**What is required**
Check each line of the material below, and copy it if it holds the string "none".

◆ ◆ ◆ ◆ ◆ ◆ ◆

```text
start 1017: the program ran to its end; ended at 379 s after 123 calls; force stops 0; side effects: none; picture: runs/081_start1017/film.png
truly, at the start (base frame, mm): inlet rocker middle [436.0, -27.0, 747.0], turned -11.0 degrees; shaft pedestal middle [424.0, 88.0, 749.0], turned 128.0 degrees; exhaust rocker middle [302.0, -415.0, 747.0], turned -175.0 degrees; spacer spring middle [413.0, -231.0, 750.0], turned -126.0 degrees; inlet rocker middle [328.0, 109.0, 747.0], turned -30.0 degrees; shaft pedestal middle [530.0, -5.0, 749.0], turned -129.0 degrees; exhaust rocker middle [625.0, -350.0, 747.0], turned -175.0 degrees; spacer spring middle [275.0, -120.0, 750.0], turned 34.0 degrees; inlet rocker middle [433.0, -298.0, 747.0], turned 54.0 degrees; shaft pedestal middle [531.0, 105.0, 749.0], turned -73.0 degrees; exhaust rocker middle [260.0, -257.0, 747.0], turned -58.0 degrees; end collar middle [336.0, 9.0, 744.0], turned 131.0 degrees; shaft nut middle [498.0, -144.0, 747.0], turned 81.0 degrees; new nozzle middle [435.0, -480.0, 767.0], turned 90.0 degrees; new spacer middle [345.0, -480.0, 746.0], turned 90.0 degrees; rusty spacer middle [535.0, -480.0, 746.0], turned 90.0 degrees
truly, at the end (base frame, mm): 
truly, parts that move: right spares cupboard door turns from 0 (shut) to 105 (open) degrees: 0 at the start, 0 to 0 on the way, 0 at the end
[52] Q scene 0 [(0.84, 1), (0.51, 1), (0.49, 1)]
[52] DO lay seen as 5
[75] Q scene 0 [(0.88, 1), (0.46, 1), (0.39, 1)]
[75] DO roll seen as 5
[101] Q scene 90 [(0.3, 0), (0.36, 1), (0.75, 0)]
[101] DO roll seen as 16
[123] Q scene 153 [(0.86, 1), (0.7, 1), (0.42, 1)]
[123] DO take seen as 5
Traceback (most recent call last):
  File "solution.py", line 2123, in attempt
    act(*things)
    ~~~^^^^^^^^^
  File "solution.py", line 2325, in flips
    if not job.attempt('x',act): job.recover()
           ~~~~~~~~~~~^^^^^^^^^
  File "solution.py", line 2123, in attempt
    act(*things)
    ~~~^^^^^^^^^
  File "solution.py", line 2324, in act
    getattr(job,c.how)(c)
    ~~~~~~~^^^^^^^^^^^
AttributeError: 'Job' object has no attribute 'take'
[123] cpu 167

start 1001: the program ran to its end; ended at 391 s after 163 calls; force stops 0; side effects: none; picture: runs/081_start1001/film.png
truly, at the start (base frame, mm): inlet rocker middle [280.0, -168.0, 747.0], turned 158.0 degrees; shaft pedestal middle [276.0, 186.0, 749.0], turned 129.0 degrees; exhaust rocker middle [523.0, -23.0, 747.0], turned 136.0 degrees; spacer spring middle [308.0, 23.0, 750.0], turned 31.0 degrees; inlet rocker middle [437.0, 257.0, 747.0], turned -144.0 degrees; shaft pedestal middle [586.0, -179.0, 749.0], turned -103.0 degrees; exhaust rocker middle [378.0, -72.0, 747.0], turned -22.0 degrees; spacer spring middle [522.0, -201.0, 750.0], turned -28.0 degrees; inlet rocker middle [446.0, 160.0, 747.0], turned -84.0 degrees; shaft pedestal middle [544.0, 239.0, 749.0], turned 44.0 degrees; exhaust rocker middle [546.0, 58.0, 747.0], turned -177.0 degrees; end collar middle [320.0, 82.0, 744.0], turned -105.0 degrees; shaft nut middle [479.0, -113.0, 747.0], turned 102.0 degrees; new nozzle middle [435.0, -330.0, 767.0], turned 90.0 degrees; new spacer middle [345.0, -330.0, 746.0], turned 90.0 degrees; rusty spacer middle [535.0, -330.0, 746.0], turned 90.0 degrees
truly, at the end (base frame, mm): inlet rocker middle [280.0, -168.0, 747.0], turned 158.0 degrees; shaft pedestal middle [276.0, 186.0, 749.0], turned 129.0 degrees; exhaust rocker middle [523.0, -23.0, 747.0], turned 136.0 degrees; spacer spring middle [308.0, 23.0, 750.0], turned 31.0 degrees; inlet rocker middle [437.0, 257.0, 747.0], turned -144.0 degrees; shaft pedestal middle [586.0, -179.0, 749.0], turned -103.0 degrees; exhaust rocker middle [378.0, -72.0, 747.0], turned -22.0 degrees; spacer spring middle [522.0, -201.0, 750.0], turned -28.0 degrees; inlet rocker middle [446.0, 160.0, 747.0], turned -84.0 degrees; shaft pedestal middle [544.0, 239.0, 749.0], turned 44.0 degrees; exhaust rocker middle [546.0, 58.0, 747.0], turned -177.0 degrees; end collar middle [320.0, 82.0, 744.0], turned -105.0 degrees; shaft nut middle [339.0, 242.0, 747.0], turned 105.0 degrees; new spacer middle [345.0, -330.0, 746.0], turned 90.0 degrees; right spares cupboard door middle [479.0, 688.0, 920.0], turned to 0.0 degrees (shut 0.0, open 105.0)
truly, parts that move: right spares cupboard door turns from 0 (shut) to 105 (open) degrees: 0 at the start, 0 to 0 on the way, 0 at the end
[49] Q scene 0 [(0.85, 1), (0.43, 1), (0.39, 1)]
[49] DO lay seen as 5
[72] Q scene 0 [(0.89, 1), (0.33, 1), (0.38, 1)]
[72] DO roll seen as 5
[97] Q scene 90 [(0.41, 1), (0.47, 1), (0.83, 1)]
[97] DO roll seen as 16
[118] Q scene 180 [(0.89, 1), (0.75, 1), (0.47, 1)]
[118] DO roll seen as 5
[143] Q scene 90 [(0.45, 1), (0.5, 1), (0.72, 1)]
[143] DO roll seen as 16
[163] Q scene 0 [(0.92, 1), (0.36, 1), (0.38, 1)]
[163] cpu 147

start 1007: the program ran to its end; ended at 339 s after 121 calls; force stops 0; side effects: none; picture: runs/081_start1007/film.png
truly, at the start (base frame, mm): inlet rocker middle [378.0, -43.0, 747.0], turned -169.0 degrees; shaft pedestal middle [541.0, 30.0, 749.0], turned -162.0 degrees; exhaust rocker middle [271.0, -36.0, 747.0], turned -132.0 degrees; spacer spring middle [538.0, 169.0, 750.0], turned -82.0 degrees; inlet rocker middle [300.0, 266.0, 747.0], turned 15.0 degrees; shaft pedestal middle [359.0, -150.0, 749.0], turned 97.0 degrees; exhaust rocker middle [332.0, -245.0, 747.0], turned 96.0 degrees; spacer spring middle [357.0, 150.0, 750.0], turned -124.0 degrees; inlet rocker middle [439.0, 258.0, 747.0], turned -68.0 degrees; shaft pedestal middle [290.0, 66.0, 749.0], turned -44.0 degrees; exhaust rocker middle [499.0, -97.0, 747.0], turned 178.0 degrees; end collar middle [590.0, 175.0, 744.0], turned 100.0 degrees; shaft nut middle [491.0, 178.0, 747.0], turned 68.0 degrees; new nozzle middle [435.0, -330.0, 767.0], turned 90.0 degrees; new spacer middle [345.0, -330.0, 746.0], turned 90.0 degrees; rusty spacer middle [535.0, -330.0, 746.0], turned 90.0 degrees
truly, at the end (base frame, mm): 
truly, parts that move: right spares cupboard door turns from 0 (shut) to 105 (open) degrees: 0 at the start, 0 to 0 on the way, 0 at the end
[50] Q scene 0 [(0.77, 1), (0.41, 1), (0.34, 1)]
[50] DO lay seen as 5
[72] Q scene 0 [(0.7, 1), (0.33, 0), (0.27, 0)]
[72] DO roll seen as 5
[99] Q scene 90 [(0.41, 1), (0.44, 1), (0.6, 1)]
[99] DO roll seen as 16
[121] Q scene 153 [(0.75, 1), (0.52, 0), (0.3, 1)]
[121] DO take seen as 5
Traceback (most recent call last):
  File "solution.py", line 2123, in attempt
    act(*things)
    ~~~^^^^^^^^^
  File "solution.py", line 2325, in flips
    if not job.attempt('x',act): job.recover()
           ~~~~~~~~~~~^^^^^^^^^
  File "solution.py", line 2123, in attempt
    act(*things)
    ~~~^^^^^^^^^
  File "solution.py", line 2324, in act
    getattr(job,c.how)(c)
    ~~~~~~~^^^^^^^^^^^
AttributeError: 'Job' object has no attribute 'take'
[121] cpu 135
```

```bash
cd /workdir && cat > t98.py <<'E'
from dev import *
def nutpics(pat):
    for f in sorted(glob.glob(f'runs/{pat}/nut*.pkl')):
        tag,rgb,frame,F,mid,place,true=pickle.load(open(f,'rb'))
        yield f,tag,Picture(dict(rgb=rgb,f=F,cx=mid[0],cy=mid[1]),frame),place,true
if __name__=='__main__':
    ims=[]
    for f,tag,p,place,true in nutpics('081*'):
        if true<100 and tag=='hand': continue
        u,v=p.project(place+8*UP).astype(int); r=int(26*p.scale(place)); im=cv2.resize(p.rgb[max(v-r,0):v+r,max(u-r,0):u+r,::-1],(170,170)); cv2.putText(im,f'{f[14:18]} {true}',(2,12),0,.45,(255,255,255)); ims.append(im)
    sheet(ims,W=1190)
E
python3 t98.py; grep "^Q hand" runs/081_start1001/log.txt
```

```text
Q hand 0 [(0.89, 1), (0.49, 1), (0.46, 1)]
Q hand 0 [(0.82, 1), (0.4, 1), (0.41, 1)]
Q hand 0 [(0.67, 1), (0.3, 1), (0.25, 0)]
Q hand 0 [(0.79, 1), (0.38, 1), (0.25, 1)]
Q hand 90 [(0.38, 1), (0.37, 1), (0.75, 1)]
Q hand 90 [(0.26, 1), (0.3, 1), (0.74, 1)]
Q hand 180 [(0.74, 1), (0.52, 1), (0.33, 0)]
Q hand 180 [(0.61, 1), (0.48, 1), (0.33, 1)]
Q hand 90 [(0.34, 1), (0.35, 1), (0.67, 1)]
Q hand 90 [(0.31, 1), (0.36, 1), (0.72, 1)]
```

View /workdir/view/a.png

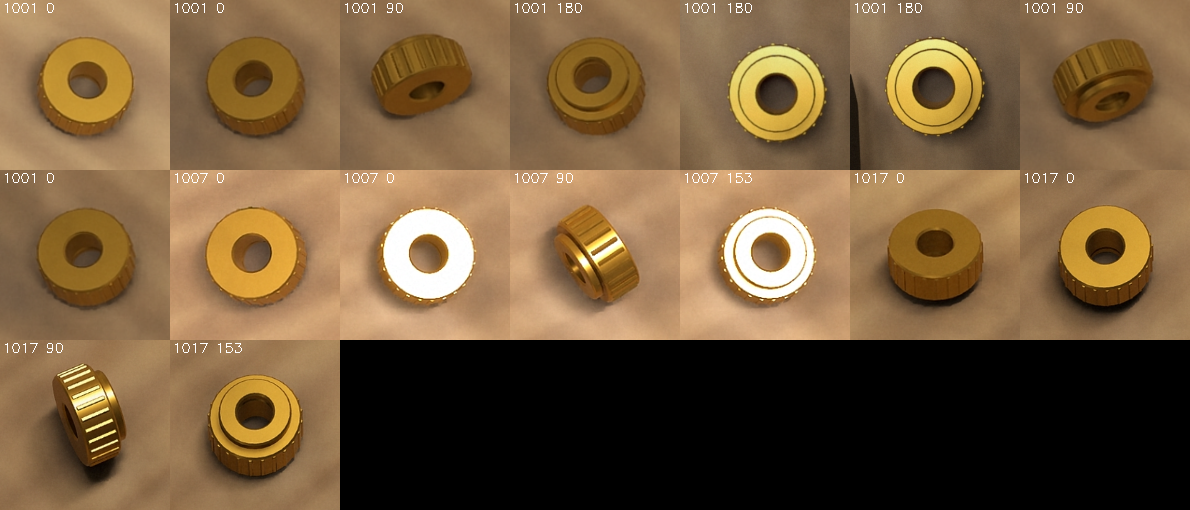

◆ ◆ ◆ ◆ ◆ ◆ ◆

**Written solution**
start 1017: the program ran to its end; ended at 379 s after 123 calls; force stops 0; side effects: none; picture: runs/081_start1017/film.png
start 1001: the program ran to its end; ended at 391 s after 163 calls; force stops 0; side effects: none; picture: runs/081_start1001/film.png
start 1007: the program ran to its end; ended at 339 s after 121 calls; force stops 0; side effects: none; picture: runs/081_start1007/film.png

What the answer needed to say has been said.